Encapsulation-Format
In Nexus 7000 NXOS 7.2(0)D1(1) with an F3 series line card and NXOS 7.3(0)DX(1) with an M3 series line card, support has been added to change the OTV encapsulation format from the default GRE encapsulation format to a UDP encapsulation format. This is to provide support for the OTV IETF standards track draft draft-hasmit-otv-03. Using UDP as the encapsulation format changes the overlay encapsulation into a Layer-2 Ethernet frame being encapsulated into IP/UDP. UDP encapsulation helps utilize more links in the core network as the UDP source port is varied automatically. OTV uses UDP port 8472 with every flow using a different UDP-source port. The header format aligns bit by bit with the header format used for the VXLAN header defined in IETF RFC 7348. OTV sites across a network should have the same encapsulation format configured.
Fast Convergence – Fast Failure Detection
AED Failure
If an AED has a local failure, it might become unable to forward traffic for all VLANs. The AED first ensures that it has disabled traffic forwarding for all VLANs. If the AED still has overlay or site reachability, the AED indicates this failure by bringing down its AED capability on either adjacency. If the AED does not have reachability or has shut down, other edge devices detect this failure by using a dual-adjacency timeout.

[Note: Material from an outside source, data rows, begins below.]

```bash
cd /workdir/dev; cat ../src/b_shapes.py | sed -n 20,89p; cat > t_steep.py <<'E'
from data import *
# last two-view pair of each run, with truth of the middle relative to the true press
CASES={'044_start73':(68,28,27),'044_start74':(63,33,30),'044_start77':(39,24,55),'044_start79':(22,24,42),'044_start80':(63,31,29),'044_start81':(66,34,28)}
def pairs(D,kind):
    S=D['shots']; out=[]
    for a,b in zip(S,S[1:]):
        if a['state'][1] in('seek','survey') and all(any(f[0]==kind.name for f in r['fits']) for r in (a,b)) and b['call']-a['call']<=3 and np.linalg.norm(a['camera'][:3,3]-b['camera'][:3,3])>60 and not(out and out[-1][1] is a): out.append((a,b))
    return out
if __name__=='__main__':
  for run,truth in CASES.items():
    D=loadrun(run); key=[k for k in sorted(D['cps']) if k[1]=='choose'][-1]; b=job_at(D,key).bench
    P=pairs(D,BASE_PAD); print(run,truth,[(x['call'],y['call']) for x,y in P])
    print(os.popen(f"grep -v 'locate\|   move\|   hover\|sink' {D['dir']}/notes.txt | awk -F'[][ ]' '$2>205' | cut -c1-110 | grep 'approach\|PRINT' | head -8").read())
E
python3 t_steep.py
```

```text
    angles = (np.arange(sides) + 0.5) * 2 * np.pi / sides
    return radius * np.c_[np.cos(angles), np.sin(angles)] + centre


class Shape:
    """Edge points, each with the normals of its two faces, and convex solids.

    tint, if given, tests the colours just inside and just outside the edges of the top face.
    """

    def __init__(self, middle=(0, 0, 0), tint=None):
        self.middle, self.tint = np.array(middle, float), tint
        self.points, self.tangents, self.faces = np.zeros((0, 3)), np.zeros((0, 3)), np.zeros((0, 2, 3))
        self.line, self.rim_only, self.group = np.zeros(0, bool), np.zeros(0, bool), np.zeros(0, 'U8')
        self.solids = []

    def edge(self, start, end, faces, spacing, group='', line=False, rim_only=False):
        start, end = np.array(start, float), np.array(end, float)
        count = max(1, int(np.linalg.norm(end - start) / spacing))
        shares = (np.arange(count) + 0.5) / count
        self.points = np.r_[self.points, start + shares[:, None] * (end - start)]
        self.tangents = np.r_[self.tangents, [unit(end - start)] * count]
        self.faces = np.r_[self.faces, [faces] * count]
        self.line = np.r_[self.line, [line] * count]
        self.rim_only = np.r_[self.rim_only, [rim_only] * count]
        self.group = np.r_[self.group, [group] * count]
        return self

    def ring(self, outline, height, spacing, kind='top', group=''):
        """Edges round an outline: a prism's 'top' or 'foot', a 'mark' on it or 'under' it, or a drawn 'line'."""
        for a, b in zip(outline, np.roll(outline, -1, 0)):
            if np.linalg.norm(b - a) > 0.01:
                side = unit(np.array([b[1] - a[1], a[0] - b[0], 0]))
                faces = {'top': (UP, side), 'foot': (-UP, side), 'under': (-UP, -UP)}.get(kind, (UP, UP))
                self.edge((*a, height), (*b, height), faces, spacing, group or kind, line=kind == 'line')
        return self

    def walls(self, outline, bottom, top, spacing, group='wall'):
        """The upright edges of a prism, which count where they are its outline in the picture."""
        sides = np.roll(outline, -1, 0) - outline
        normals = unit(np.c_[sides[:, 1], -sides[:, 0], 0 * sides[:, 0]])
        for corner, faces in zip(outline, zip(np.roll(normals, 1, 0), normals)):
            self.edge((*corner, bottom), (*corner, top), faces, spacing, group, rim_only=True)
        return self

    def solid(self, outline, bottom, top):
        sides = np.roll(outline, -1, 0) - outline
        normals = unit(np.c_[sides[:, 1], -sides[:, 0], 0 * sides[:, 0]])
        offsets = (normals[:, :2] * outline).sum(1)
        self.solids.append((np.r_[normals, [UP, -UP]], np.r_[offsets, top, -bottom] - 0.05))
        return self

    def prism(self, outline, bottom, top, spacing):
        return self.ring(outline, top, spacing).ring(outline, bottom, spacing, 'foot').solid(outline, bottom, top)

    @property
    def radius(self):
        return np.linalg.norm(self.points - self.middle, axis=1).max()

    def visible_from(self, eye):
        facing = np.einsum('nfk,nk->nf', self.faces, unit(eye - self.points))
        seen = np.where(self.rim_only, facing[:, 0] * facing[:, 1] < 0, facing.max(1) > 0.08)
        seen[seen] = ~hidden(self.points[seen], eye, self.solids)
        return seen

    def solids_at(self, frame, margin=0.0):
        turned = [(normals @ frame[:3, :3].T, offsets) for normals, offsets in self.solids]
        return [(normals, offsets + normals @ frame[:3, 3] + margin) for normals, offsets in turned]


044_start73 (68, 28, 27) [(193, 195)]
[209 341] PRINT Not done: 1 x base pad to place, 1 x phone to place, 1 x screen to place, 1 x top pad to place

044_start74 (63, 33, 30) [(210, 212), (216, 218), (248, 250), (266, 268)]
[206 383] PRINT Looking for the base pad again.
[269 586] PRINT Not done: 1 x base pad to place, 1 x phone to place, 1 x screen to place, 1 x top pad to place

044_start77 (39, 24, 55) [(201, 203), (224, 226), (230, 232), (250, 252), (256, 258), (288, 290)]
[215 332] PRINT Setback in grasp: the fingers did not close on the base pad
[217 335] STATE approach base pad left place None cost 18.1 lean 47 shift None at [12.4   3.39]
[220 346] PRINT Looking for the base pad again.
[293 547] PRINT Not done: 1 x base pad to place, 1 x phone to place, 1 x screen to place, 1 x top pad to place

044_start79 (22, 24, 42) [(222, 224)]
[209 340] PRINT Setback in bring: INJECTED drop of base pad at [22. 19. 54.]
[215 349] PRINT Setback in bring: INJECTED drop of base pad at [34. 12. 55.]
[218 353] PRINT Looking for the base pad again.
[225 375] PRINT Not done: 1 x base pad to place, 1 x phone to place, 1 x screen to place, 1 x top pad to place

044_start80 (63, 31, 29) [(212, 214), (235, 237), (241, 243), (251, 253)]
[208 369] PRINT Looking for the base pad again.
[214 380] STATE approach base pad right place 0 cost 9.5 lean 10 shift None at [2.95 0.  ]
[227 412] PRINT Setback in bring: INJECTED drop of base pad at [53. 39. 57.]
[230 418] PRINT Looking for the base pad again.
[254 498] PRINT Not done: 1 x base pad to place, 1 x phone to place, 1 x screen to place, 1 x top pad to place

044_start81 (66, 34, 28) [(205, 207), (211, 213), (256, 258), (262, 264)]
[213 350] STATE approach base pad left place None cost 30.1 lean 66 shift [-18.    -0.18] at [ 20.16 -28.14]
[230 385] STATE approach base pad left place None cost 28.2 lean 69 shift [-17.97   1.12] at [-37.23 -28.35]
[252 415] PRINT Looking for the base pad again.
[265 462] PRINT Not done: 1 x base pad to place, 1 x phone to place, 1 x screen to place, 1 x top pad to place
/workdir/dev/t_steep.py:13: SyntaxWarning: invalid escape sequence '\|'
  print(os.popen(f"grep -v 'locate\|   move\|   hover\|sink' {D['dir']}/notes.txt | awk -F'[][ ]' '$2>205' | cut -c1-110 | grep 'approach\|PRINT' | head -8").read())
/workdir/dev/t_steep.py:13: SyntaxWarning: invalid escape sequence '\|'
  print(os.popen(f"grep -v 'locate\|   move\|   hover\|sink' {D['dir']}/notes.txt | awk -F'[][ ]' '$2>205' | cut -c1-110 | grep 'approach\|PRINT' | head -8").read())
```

In both cases, the preelected backup AEDs immediately assume authority for the respective VLANs after the AED failure has been determined.
Edge Device Failure
An edge device proactively informs neighbors about local failures. If an edge device shuts down before signaling its failure, the device's failure is determined by one or both of the following:
- Dual adjacency timeout—This method is used when both overlay and site adjacencies are lost. If only overlay adjacency is lost, the edge device is still deemed to be active. The VLAN AED status that was received previously from the edge device is maintained and is not deleted. Any AED transaction involving the edge device does not proceed until the edge device becomes reachable on the overlay or completely fails. If the edge device becomes completely isolated from the overlay, the edge device indicates a forwarding readiness failure on the site adjacency.
- Site edge device consensus—This method makes the failure detection more robust at the cost of extra latency and processing. All edge devices in the same site publish a list of edge devices to which they are adjacent, either on the overlay or on the site VLAN. When an edge device loses the overlay adjacency to another edge device, the first edge device immediately triggers a hello message with this list updated to exclude that edge device. If all edge devices in the site update the list, the edge device might have failed or is no longer reachable. All edge devices generate this list, but the list might not be used to determine the failure. At first, dual adjacency is used during AED election and transitions.
BFD over an SVI is used to detect neighbor failures within a site. Both site BFD and overlay route tracking must be configured for fast device failure detection within the site.
VLAN Failure
If an AED loses forwarding readiness for a VLAN, it generates a VLAN status update to disable both forwarding readiness and AED status bits. The backup AED can assume authority as soon as it receives the status update from the AED. The AED server-driven transition mechanism handles the failures of individual VLANs. The AED server processes the VLAN status update, runs the AED election, and generates a result that includes only the new AED value in its AED message. The backup AED then takes over as AED without waiting for any edge device's response.